In the case of an individual, the inspector may require:
- the person's full name
- whether, in relation to a place of work, the person is 1 or more of
the following:
- an employer
- an employee
- a self-employed person
- a principal
- a contractor
- a subcontractor
- a person who controls a place of work
- the person's date of birth
- the person's residential address and if different, postal address.
In the case of a body corporate, the inspector may require:
- the body corporate's legal name
- whether the body corporate is one or more of the following:
- an employer
- a principal
- a contractor
- a subcontractor
- a person who controls the place of work
- the postal address of the body corporate.
The person is required to provide this information (section 56D).
Setting the infringement fee
There are two categories of infringement fee:
- Failure to systematically identify hazards in terms of section 7(1) of the Act (fee between $800-$4,000, in multiples of $100).
- All other infringement offences (fee between $100-$3,000, in multiples of $100).
The issuing inspector must use his or her discretion to determine the fee. In doing so, the inspector will take into account:
- Whether or not harm resulted from the offence;
- If harm resulted, the extent of the harm;
- What potential harm could have resulted from the offence;
- The size of the business if an employer, principal or contractor;
- The financial circumstances of the person; and
- The safety record of the person.
For a breach of section 7(1) of the Act, the issuing inspector need only consider the last three points.
After a person has been issued with an infringement notice
If the infringement fee is paid within 28 days of being served with an infringement notice, no further action will be taken for that offence.
Alternatively, the person receiving the notice may:
- Raise with the issuing inspector any matter relating to the circumstances of the alleged offence for consideration; or
- Deny liability for the offence and request a court hearing; or
- Admit liability for the offence, but wish to have a court consider written submissions as to the penalty or otherwise.
If the defendant does not pay the fee within 28 days, and does not request a court hearing or make submissions to the court, they will be served with a reminder notice.
After a further 28 days, reminder notices unpaid or unappealed may be filed in court and an order made for payment (with costs).

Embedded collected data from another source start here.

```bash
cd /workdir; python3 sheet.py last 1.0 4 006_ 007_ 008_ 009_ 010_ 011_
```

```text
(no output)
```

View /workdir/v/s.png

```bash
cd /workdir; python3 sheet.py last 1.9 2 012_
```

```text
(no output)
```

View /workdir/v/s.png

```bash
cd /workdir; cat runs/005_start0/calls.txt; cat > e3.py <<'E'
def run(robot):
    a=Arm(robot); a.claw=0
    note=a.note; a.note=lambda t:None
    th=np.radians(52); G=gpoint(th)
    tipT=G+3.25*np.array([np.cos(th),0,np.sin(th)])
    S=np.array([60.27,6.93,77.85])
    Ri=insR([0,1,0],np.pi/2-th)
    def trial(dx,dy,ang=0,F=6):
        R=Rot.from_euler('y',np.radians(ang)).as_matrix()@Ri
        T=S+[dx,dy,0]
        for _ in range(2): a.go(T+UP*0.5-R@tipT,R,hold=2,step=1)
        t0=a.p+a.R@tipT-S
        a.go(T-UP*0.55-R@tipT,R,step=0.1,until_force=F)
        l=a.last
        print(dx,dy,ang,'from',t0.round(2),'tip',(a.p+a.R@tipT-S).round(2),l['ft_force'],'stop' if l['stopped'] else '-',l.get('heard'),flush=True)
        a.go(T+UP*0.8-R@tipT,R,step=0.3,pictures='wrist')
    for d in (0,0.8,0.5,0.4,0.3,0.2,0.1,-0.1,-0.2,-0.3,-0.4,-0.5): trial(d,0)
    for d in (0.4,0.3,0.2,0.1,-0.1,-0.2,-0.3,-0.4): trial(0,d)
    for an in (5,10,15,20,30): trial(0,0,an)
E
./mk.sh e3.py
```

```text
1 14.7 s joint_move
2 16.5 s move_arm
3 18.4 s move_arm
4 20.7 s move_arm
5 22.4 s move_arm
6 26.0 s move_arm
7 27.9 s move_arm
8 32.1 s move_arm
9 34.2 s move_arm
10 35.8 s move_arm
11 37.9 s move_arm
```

A summary of rights is printed on the back of infringement notices or reminder notices.
[For more information, refer to fact sheet, Infringement notices.]
6.6 Relationship with accident insurance and compensation agencies
Funding the administration of the Act
Section 59 provides for a levy to be collected from employers, or other earners who are not employees, to fund the administration and enforcement of the Act.
The levy is collected with other levies or premiums payable collected by the Inland Revenue Department for accident insurance and/or compensation. The rate is fixed by regulation, and is currently set at 5c per $100 of payroll.
When Inland Revenue collect the levy, there is no requirement for separate accounting to payers - it is included in accident compensation premiums without separate reference.
Information sharing provisions
Accident compensation legislation requires OSH - as the agency that administers the HSE Act - to be provided with information that relates to claims for work-related personal injury.
OSH may, in turn, use the information only for the following purposes:
- Developing a body of statistical data relating to work-related personal injury;
- Determining trends in the incidence of such injury;
- Developing and implementing programmes relating to the prevention of such injury; and
- Reviewing the effectiveness of the Health and Safety in Employment Act and its administration.
Information on injuries is also passed to the Department of Statistics' Injury Information Manager for the maintenance of a national database on workplace injury and illness.